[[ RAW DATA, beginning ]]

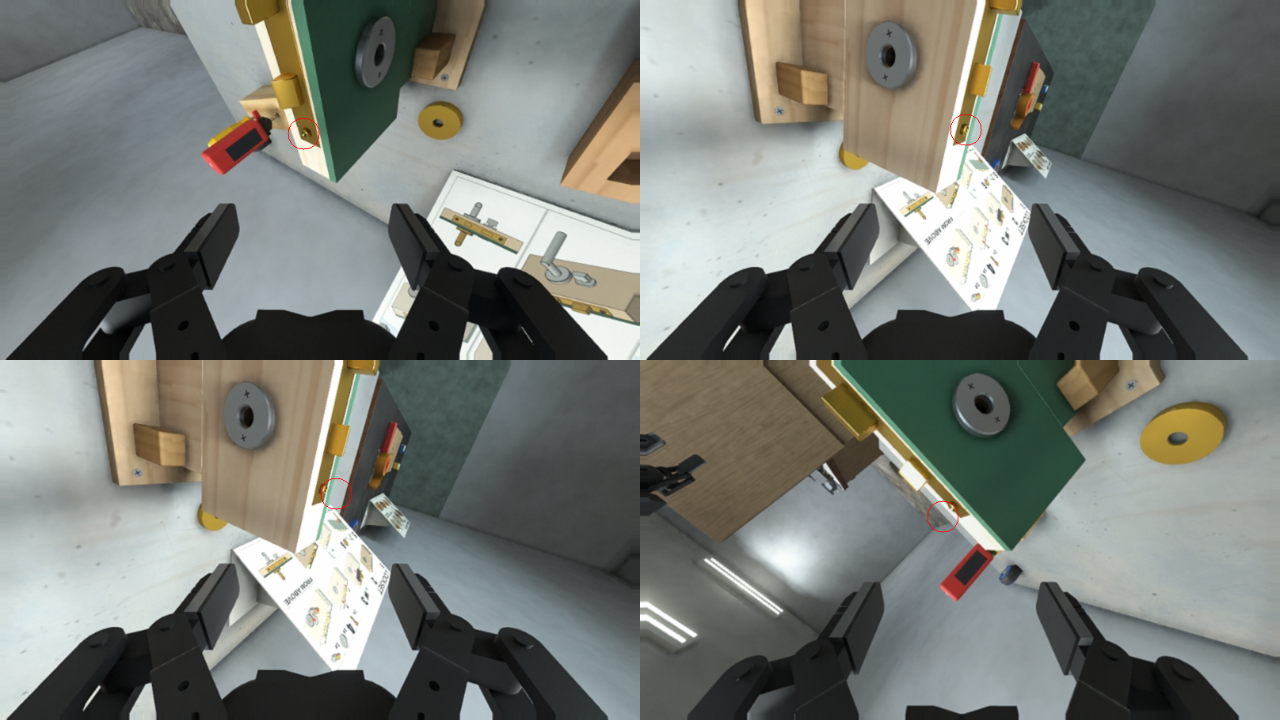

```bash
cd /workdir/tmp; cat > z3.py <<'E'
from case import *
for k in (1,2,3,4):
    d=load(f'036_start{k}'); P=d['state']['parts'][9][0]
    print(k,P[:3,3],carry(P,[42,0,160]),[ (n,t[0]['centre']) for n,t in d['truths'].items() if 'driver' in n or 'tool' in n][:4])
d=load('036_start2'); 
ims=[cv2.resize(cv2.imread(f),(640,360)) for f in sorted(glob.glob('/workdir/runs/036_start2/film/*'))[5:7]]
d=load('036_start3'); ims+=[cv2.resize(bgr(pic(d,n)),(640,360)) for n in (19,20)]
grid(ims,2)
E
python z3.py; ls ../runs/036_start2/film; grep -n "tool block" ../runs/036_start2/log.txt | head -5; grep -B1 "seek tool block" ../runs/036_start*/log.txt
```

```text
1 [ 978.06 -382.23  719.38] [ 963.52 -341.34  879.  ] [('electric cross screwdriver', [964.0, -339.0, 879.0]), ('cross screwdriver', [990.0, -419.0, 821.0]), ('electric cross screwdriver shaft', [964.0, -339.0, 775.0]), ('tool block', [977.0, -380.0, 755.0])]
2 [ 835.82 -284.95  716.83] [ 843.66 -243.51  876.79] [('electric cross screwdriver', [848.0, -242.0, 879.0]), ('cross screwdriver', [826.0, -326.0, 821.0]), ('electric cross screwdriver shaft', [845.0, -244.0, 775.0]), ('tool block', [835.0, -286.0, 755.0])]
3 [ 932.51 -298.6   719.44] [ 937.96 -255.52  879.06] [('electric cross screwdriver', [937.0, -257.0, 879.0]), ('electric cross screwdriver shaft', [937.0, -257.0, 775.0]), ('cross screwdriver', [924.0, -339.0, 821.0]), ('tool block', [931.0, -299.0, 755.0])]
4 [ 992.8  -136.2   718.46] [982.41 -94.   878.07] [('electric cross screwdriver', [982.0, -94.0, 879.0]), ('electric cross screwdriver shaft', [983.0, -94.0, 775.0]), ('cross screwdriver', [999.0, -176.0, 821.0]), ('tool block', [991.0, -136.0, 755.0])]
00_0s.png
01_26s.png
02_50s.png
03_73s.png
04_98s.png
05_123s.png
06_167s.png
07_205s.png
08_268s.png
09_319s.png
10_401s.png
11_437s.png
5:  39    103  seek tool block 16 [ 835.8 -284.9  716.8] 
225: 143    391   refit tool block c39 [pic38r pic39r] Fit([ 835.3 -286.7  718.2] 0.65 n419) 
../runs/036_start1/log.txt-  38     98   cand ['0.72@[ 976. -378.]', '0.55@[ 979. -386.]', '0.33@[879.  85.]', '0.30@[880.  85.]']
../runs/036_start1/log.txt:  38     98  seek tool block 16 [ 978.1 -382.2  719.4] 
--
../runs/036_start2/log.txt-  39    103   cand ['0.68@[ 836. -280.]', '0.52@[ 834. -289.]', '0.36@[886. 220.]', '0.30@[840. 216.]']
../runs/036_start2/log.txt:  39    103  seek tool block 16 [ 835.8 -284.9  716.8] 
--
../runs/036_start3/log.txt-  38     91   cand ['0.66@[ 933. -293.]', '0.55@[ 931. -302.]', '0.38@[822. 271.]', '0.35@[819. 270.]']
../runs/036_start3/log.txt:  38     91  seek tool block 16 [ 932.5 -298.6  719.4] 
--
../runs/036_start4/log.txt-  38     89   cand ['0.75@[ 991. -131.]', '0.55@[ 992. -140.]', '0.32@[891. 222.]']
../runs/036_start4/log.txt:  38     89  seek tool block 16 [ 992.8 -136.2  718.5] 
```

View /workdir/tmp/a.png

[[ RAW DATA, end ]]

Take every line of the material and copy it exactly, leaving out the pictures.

```bash
cd /workdir/tmp; cat > z3.py <<'E'
from case import *
for k in (1,2,3,4):
    d=load(f'036_start{k}'); P=d['state']['parts'][9][0]
    print(k,P[:3,3],carry(P,[42,0,160]),[ (n,t[0]['centre']) for n,t in d['truths'].items() if 'driver' in n or 'tool' in n][:4])
d=load('036_start2'); 
ims=[cv2.resize(cv2.imread(f),(640,360)) for f in sorted(glob.glob('/workdir/runs/036_start2/film/*'))[5:7]]
d=load('036_start3'); ims+=[cv2.resize(bgr(pic(d,n)),(640,360)) for n in (19,20)]
grid(ims,2)
E
python z3.py; ls ../runs/036_start2/film; grep -n "tool block" ../runs/036_start2/log.txt | head -5; grep -B1 "seek tool block" ../runs/036_start*/log.txt
```

```text
1 [ 978.06 -382.23  719.38] [ 963.52 -341.34  879.  ] [('electric cross screwdriver', [964.0, -339.0, 879.0]), ('cross screwdriver', [990.0, -419.0, 821.0]), ('electric cross screwdriver shaft', [964.0, -339.0, 775.0]), ('tool block', [977.0, -380.0, 755.0])]
2 [ 835.82 -284.95  716.83] [ 843.66 -243.51  876.79] [('electric cross screwdriver', [848.0, -242.0, 879.0]), ('cross screwdriver', [826.0, -326.0, 821.0]), ('electric cross screwdriver shaft', [845.0, -244.0, 775.0]), ('tool block', [835.0, -286.0, 755.0])]
3 [ 932.51 -298.6   719.44] [ 937.96 -255.52  879.06] [('electric cross screwdriver', [937.0, -257.0, 879.0]), ('electric cross screwdriver shaft', [937.0, -257.0, 775.0]), ('cross screwdriver', [924.0, -339.0, 821.0]), ('tool block', [931.0, -299.0, 755.0])]
4 [ 992.8  -136.2   718.46] [982.41 -94.   878.07] [('electric cross screwdriver', [982.0, -94.0, 879.0]), ('electric cross screwdriver shaft', [983.0, -94.0, 775.0]), ('cross screwdriver', [999.0, -176.0, 821.0]), ('tool block', [991.0, -136.0, 755.0])]
00_0s.png
01_26s.png
02_50s.png
03_73s.png
04_98s.png
05_123s.png
06_167s.png
07_205s.png
08_268s.png
09_319s.png
10_401s.png
11_437s.png
5:  39    103  seek tool block 16 [ 835.8 -284.9  716.8] 
225: 143    391   refit tool block c39 [pic38r pic39r] Fit([ 835.3 -286.7  718.2] 0.65 n419) 
../runs/036_start1/log.txt-  38     98   cand ['0.72@[ 976. -378.]', '0.55@[ 979. -386.]', '0.33@[879.  85.]', '0.30@[880.  85.]']
../runs/036_start1/log.txt:  38     98  seek tool block 16 [ 978.1 -382.2  719.4] 
--
../runs/036_start2/log.txt-  39    103   cand ['0.68@[ 836. -280.]', '0.52@[ 834. -289.]', '0.36@[886. 220.]', '0.30@[840. 216.]']
../runs/036_start2/log.txt:  39    103  seek tool block 16 [ 835.8 -284.9  716.8] 
--
../runs/036_start3/log.txt-  38     91   cand ['0.66@[ 933. -293.]', '0.55@[ 931. -302.]', '0.38@[822. 271.]', '0.35@[819. 270.]']
../runs/036_start3/log.txt:  38     91  seek tool block 16 [ 932.5 -298.6  719.4] 
--
../runs/036_start4/log.txt-  38     89   cand ['0.75@[ 991. -131.]', '0.55@[ 992. -140.]', '0.32@[891. 222.]']
../runs/036_start4/log.txt:  38     89  seek tool block 16 [ 992.8 -136.2  718.5] 
```

View /workdir/tmp/a.png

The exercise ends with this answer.